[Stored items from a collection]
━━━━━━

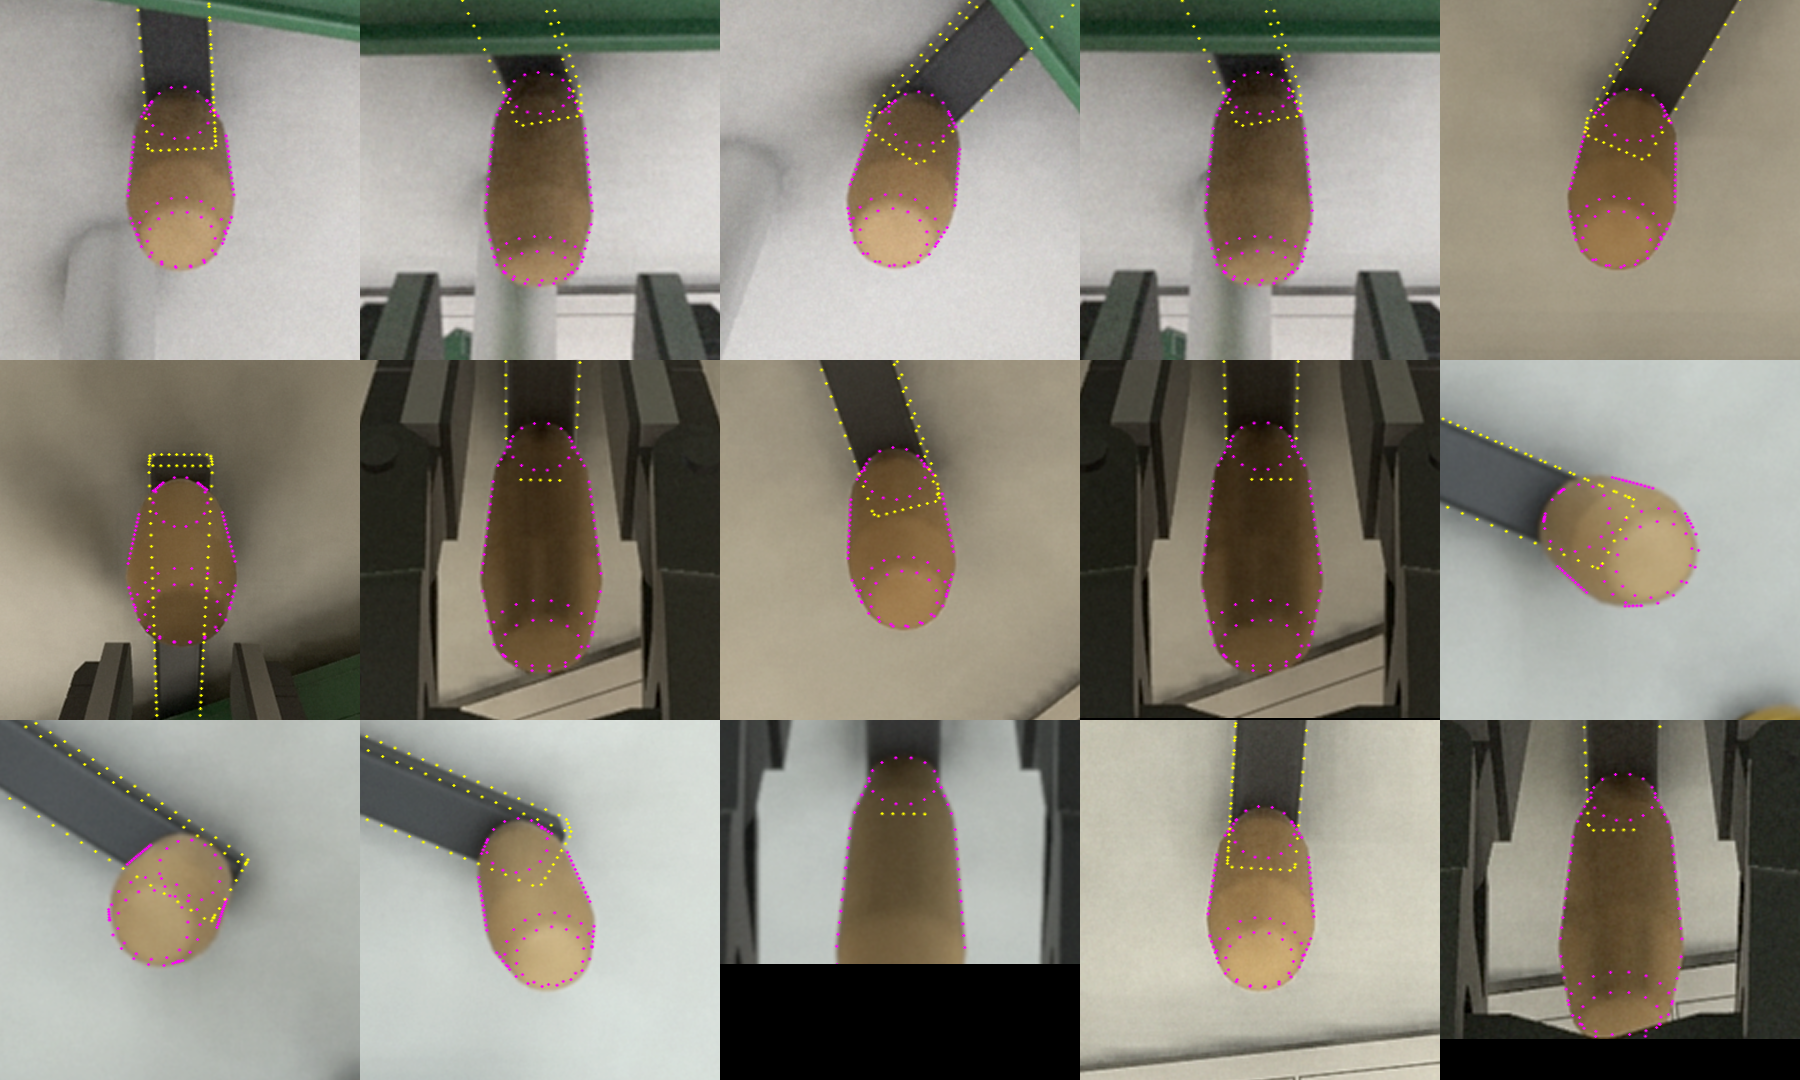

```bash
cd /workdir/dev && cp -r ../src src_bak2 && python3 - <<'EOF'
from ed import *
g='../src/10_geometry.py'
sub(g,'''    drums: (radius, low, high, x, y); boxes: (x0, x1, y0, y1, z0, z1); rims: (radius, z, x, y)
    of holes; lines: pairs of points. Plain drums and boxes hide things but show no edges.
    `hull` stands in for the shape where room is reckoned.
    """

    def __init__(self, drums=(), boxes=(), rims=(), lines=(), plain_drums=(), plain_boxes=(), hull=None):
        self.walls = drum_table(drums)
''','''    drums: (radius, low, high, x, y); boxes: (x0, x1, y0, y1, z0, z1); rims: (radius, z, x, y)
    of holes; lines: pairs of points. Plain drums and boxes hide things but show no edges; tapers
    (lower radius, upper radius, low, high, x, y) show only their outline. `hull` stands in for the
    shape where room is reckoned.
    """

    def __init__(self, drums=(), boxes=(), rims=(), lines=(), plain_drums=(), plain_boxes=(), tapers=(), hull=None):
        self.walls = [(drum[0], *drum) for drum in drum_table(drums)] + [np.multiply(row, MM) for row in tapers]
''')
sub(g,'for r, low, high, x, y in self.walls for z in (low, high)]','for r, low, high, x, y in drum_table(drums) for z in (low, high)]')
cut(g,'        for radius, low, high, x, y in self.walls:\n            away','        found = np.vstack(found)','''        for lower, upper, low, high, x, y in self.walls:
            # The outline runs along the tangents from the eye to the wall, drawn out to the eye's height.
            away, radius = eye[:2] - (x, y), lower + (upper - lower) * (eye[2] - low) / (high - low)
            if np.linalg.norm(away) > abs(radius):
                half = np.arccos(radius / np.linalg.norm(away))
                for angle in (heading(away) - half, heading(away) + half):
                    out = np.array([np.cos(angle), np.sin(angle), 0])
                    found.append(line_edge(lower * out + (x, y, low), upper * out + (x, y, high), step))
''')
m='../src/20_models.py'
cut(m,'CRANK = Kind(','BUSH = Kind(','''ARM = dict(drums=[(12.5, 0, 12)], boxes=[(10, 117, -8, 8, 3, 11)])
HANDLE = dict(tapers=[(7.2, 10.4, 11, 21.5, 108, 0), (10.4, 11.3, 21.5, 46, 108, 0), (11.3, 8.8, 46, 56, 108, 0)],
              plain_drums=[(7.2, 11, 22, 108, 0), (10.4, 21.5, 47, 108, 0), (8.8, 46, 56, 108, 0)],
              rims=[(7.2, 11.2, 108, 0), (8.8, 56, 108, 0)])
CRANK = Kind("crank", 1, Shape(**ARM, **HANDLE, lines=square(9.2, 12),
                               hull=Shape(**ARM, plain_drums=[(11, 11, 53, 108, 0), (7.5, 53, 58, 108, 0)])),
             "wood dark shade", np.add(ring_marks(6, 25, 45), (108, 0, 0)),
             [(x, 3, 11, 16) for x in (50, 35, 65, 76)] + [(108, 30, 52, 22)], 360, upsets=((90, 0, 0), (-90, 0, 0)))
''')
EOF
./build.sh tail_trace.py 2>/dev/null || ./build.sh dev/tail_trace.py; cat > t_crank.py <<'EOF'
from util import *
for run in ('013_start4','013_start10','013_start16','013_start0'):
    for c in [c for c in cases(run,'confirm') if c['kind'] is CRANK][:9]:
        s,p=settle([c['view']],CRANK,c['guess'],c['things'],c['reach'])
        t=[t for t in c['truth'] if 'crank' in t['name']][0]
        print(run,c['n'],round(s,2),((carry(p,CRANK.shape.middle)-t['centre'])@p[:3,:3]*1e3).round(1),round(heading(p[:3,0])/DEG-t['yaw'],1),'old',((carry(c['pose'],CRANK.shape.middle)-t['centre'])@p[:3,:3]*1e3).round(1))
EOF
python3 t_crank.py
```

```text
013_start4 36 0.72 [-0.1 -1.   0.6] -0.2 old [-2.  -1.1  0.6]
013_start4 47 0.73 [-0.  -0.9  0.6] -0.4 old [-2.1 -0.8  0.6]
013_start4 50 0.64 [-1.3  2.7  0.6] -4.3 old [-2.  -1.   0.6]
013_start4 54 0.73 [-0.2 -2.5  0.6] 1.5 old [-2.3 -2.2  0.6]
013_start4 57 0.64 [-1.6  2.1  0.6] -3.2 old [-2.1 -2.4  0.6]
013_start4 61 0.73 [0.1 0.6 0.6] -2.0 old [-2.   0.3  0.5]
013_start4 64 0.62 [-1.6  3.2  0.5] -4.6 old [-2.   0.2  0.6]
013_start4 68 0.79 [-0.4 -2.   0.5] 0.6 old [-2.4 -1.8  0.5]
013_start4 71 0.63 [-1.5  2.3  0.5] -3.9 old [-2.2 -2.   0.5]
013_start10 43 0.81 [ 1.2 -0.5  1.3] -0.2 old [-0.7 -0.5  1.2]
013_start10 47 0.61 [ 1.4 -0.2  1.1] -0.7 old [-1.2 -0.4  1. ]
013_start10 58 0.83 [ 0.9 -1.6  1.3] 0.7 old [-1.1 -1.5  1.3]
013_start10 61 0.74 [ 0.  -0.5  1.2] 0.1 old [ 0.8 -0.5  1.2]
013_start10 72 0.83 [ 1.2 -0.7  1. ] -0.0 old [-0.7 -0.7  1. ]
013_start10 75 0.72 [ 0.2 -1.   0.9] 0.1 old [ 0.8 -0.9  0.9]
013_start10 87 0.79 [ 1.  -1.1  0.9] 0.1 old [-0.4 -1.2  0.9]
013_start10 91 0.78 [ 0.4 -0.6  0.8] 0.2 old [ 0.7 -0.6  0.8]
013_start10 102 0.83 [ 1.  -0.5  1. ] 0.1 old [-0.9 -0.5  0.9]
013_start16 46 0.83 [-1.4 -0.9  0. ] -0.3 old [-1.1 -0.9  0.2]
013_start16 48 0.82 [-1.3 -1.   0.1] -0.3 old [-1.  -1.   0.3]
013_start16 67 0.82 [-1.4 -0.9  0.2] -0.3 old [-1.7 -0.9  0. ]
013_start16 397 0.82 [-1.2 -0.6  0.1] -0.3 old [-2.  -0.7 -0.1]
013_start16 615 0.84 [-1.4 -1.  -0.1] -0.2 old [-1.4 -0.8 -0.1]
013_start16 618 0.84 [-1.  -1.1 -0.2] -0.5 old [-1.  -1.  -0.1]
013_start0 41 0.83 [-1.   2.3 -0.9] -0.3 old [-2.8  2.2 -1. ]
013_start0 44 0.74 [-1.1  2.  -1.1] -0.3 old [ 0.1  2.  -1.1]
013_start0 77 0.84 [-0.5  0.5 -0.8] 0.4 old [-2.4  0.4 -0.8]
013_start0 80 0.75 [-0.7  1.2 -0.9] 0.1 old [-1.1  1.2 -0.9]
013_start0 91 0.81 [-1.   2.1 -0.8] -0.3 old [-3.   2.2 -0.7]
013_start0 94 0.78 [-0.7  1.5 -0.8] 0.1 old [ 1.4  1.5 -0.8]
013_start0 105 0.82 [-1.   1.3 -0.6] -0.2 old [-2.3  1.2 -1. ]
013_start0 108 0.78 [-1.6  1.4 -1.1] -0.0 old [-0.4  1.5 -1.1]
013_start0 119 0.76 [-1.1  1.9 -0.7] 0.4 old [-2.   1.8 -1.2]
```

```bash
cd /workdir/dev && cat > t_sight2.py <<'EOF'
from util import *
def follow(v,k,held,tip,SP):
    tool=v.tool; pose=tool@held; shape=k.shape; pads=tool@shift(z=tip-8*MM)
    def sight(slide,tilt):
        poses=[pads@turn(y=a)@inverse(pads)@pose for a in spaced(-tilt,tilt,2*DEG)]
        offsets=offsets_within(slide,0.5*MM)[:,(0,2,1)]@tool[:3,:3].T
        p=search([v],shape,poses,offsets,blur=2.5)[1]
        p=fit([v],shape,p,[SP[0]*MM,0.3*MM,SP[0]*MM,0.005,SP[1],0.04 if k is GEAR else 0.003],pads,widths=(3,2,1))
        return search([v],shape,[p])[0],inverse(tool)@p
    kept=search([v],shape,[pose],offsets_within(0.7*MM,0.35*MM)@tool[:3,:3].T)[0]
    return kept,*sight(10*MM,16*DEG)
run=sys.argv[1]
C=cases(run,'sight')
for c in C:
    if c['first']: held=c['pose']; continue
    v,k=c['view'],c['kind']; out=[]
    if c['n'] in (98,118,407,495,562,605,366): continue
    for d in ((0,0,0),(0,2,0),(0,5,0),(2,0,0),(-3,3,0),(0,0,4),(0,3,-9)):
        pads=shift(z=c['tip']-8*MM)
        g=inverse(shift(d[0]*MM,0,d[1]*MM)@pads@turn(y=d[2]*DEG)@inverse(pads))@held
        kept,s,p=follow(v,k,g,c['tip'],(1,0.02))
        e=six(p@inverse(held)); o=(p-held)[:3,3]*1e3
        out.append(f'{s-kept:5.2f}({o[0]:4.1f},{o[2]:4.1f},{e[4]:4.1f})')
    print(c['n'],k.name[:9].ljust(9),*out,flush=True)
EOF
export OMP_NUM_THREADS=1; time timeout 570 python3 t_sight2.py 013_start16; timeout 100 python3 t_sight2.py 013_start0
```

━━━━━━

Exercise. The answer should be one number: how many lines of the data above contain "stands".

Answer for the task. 2